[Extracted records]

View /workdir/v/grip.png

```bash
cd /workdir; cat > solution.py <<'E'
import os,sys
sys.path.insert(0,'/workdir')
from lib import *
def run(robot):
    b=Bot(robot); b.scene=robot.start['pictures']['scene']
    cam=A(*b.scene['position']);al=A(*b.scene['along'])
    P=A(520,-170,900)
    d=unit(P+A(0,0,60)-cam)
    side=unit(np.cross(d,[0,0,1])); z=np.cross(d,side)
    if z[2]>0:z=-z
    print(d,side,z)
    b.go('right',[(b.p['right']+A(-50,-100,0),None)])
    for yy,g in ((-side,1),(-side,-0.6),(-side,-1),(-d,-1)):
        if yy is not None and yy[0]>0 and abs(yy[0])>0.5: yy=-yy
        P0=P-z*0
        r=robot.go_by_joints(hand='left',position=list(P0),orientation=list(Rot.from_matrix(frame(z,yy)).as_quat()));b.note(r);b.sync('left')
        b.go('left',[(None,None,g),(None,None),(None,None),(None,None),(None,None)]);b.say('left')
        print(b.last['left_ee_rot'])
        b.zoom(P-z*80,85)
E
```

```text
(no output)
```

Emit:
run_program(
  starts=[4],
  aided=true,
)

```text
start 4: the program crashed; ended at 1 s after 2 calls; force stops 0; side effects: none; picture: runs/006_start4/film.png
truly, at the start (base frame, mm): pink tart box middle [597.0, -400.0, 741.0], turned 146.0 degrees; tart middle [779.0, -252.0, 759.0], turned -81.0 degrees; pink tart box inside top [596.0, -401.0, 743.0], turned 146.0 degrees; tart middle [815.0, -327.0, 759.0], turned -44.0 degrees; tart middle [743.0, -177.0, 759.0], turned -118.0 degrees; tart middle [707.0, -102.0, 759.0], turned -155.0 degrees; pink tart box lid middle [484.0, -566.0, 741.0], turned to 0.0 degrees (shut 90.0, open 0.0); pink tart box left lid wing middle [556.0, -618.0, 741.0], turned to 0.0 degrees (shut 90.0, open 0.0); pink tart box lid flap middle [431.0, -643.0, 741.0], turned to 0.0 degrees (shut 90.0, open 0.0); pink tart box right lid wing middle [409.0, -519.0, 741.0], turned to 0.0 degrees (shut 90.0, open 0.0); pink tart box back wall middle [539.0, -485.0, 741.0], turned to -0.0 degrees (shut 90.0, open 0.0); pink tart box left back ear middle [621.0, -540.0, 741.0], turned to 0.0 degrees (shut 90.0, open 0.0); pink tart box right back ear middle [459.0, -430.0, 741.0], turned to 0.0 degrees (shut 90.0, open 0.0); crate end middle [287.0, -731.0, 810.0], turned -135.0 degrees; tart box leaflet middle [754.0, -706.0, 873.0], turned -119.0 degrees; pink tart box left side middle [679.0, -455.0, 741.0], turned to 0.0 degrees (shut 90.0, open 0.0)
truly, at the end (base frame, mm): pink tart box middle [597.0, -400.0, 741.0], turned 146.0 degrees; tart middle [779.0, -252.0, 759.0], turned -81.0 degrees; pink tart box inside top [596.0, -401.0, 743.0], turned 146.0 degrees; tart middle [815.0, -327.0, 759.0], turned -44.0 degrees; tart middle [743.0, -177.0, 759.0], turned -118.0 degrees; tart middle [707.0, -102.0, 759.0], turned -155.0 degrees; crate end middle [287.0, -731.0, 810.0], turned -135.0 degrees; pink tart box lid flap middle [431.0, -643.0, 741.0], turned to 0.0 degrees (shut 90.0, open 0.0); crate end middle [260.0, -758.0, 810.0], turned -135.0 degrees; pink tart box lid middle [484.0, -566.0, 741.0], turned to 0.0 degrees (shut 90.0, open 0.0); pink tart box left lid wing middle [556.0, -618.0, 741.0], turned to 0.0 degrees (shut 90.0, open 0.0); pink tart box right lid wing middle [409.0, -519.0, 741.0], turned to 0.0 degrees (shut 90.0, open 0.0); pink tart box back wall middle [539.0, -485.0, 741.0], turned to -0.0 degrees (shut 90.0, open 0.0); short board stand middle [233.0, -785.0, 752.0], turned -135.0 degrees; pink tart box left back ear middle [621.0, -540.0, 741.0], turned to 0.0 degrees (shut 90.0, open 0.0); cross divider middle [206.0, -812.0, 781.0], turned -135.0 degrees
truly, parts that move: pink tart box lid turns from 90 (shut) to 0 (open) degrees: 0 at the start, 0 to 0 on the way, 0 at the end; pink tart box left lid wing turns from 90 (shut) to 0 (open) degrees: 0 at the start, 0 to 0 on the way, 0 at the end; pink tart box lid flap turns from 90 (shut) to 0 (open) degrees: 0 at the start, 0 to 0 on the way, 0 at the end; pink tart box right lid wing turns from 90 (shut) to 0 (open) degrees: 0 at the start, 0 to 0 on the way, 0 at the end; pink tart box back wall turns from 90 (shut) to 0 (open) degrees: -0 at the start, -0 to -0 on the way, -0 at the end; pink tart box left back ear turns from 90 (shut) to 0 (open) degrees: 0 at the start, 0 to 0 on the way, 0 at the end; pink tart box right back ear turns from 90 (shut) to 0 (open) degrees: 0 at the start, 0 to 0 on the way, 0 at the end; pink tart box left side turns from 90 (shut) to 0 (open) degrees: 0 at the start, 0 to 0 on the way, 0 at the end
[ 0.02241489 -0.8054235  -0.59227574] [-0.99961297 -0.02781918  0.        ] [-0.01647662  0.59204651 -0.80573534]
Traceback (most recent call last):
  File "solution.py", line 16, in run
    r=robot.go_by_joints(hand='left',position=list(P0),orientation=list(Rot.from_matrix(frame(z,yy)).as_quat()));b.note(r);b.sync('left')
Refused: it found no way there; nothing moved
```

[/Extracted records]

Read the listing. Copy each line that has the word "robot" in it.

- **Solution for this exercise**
def run(robot):
    b=Bot(robot); b.scene=robot.start['pictures']['scene']
        r=robot.go_by_joints(hand='left',position=list(P0),orientation=list(Rot.from_matrix(frame(z,yy)).as_quat()));b.note(r);b.sync('left')
    r=robot.go_by_joints(hand='left',position=list(P0),orientation=list(Rot.from_matrix(frame(z,yy)).as_quat()));b.note(r);b.sync('left')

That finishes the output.